Detrimental reliance, or as it is also known, promissory estoppel, is something law professors like, but is rarely seen in the real world. In general, to win on PE (which is a real feat), you have to show that the promisor could have reasonably foreseen an actual detriment occasioned by your reliance (i.e., you have to show something more than “Promisor should have known I might have done things differently if he didn’t make this promise.”)

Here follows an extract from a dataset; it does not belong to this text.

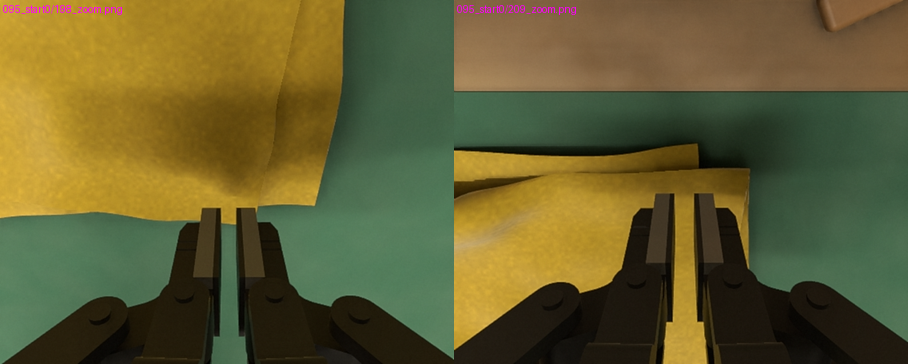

We have important reasons for requiring consideration to pass between the parties before making promises enforceable. It costs money to run a court system, so we want our courts to focus on regulating commercial transactions, so that we can have a flourishing economy, rather than regulating gratuitous generosity. The exchange of consideration also alerts the parties that something serious is going on, so we don’t end up enforcing mere capricious unilateral decisions but instead considered negotiated agreements. All this is to say that, while it might on first glance seem unfair to the disappointed promisee that he can’t prevail in court, a world without the consideration requirement is even more unlovely and that we should expand theories like PE only with great trepidation.
Here you see something that appears much more like a foreseeable and concrete detriment. It is very similar to what happened in Hoffman v. Red Owl Stores, a notable case from a period where PE looked like it may be ascendant (rumors of consideration’s death, it turns out, were greatly exaggerated).
Indeed, if I were your lawyer in the above scenario, I wouldn’t even proceed on a PE theory. I’d plead it as a plain old breach of contract case and simply say that the consideration was a promise-and-performance exchange: In exchange for your taking on the burden of selling your car as Defendant requested, Defendant promised to give you his car. The weak point in this is that your selling your car doesn’t seem to benefit the Defendant. Nevertheless, the common law provides that consideration can take the form of rendering a benefit to the counterparty or assuming some burden at the counterparty’s request. I guess you could plead PE in the alternative.
Yeah, I don’t get it. Not only is the giftor NOT getting a benefit, they are getting a loss - loss of use of their own vehicle for an indeterminate time. Unless you can demonstrate some benefit (it’s your boss, and you will keep showing up to work if you have a car; or it’s the guy you deliver groceries to if/when you have a vehicle; etc.) it would seem to be a very obvious form of gift. You better be one sharp lawyer to argue the case otherhow.
I think you have the identities of who is doing what confused.
We have two people, Promisor and Ann. Each of them has a car of her own. Let’s say Ann has a Hyundai and Promisor has a Jaguar.
On Monday, Promisor says to Ann: “Ann, sell your Hyundai. If you do, I will give you my Jaguar next week.”
Ann says “Rad. I’ll do that right away.” And the very next thing she does is to sell her Hyundai.
Next Monday, one week later, Ann goes to Promisor and says, “I’ll take that Jaguar of yours now.” And Promisor responds, “On second thought, I’m going to keep the Jag. Tough break, Toots.”
This is breach, not a promised gift that failed to materialize.